I was trying to highlight the juxtaposition in how we respond to public nudity: it was once considered a threat dire enough to warrant parliamentary attention, but our concerns have sufficiently morphed over the years that leading public figures will happily associate themselves with it. The point, and hopefully the theme which came through in the column, isn't the normative aspect of the behaviour, but that our responses to the behaviour are in a constant state of reassessment and revision. Much the same with free expression: what is considered acceptable expression has rather radically changed over the decades, and will likely continue to do so. This is all a political project, and should be treated as such. As I wrote, "In short, the objects of our piety may have changed, but the inclination to government oversight of speech and expression isn't terribly different".

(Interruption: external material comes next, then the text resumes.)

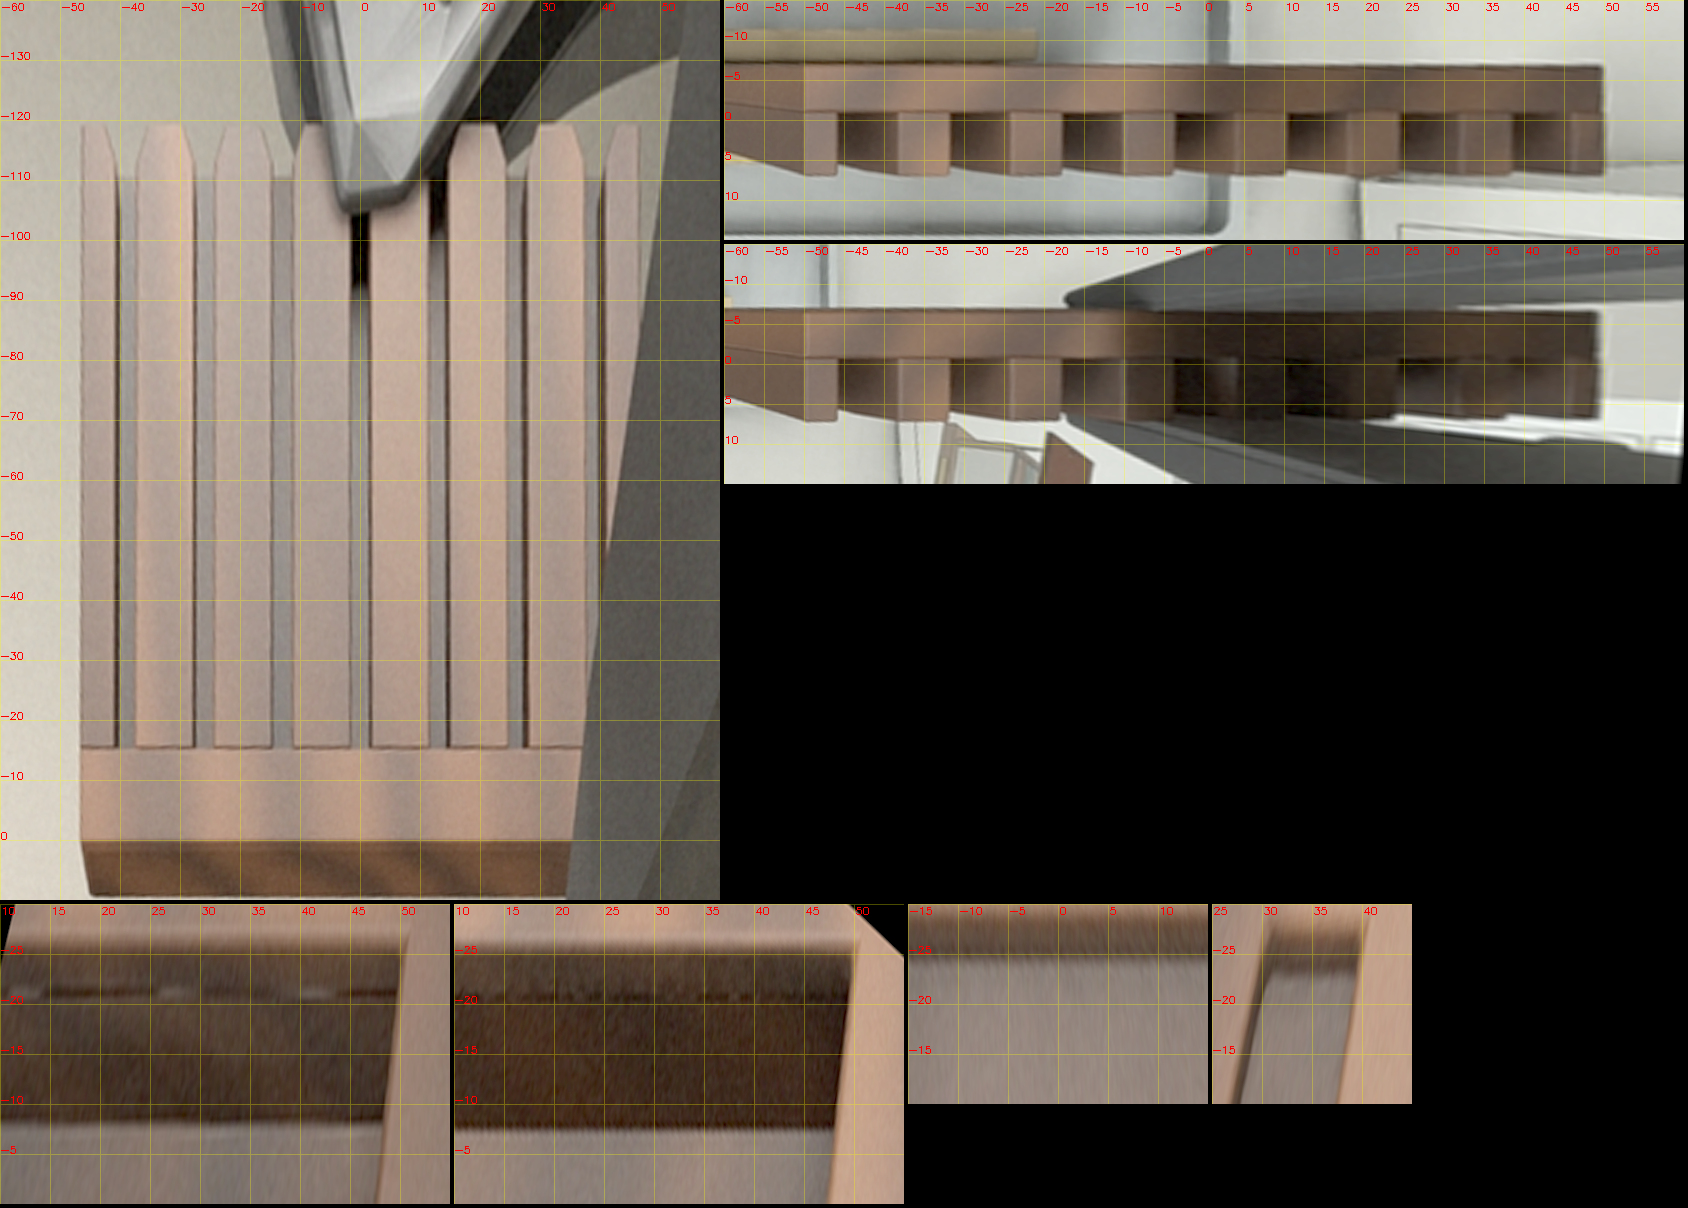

An intelligent historical perspective, something lacking in a lot of the commentary there has been about the Levant/Steyn cases. If it doesn't keep the wider debate honest, it will at least keep me honest.
Now put your pants back on, Tarantenko.
Posted by: Jim Whyte | January 30, 2008 at 01:29 PM
Thanks Bob!
Current arbiters of speech reside in places like: Advertising Standards; the Canadian Broadcast Standards Council; the Canadian-Radio Television and Telecommunications Commission; provincial Press Councils; and of course the Human Rights Commissions.
Are we going to have to wait until a big name broadcaster or personality is targeted by one of the former groups before exposing the whimsical and arbitrary reasoning behind their collective decisions?
Don't these decisions impact the way all Canadians are allowed to publicly communicate about, and with, one another?
It has taken a series of decisions against little guys for HRC folks to get the courage to take on Steyn and Macleans.
Why is it that it only becomes a serious censorship issue when the anointed are at the pointy end of their sticks?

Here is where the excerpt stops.